Stablecoins can be legally controversial based on how they are used and the people who use stablecoins. Bankers and lawmakers suggest using this group of currencies, but some of them have problems competing with fiat money, which worries financial managers and banks. A good example of this is the Facebook stable coin project (formerly Libra and now Dim), which has faced many obstacles, even with billions of users.

Low liquidity

   Another limitation of stable coins is the low level of liquidity. In some cases, even if a liquidity problem occurs, the user of StableCoin has to go to the issuer country to follow it up, and it will incur a lot of costs and time.

Price volatility and the possibility of falling prices

   Although these currencies are stable, they are cryptocurrencies and their value may change. Changes in the price of stable coins are usually very minor and occur due to changes in supply and demand in the market.

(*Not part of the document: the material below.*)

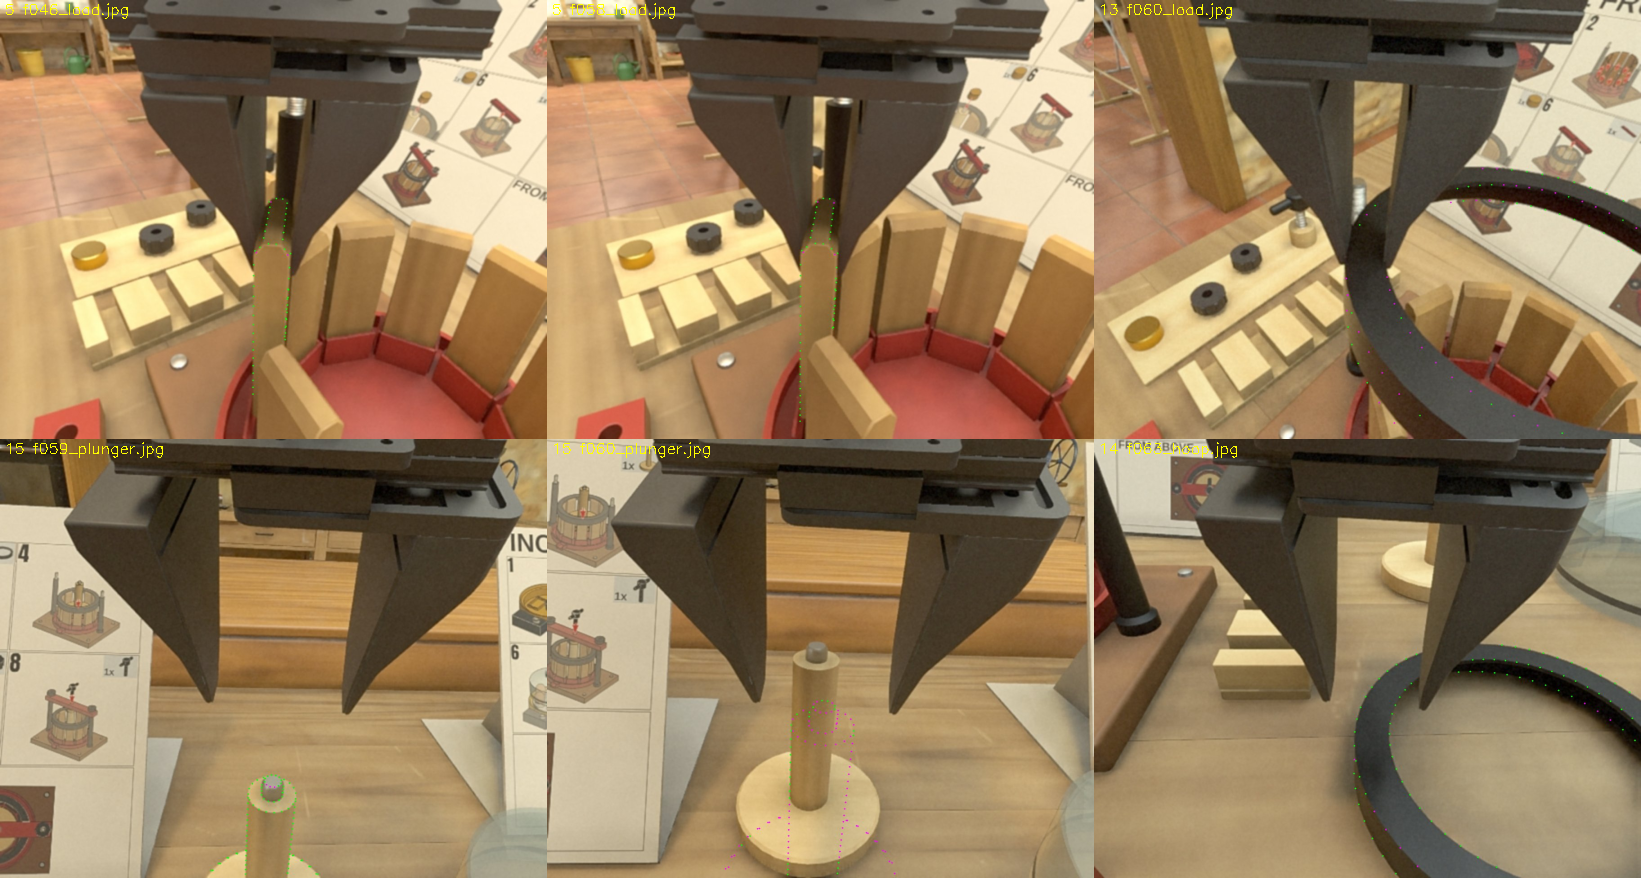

Fiat currencies-backed stablecoins and assets are far from the expected values in decentralized technology. This group is controlled and supplied by a specific institution that has a centralized nature and all the value of stable coins depends on our trust in these institutions. The audit and trust process is also performed by a third party company, which in turn contradicts the nature of decentralization and elimination of intermediaries.

Unforeseen events

Stablecoins are designed for normal market conditions and may fall sharply in the event of an unexpected event. This problem arose for the stablecoin (FEI). This coin, which was supposed to keep its price close to one dollar fixed without dollars (like Tether) and cryptocurrency (like Dai)support and only through the currency pool of FEI / Eth, initially dropped to half a dollar!

top stablecoins

The most popular stablecoins of the market

Stable coins are very diverse and their number and degree of popularity are changing day by day. Here are some examples of the most famous ones.

  • Tether (USDT) backed by US Dollars
  • USC (USDC) backed by the US dollar
  • Facebook's Libra cryptocurrency backed by Fiat currencies
  • US Dollar (TUSD) backed by the US dollar
  • UST
  • Gold-backed Dai
  • US Dollar-backed Packs (USDP) issued by the New York State Financial Services Authority
  • MakerDAO with Ethereum cryptocurrency Support
  • BUSD


In the above article, we tried to introduce you to the concept of stablecoin, to examine the disadvantages and advantages and their types to some extent. Stablecoins are growing and changing rapidly, and with the development of the cryptocurrency world, their types and functions will take another form and will become a fierce competitor of Fiat currencies.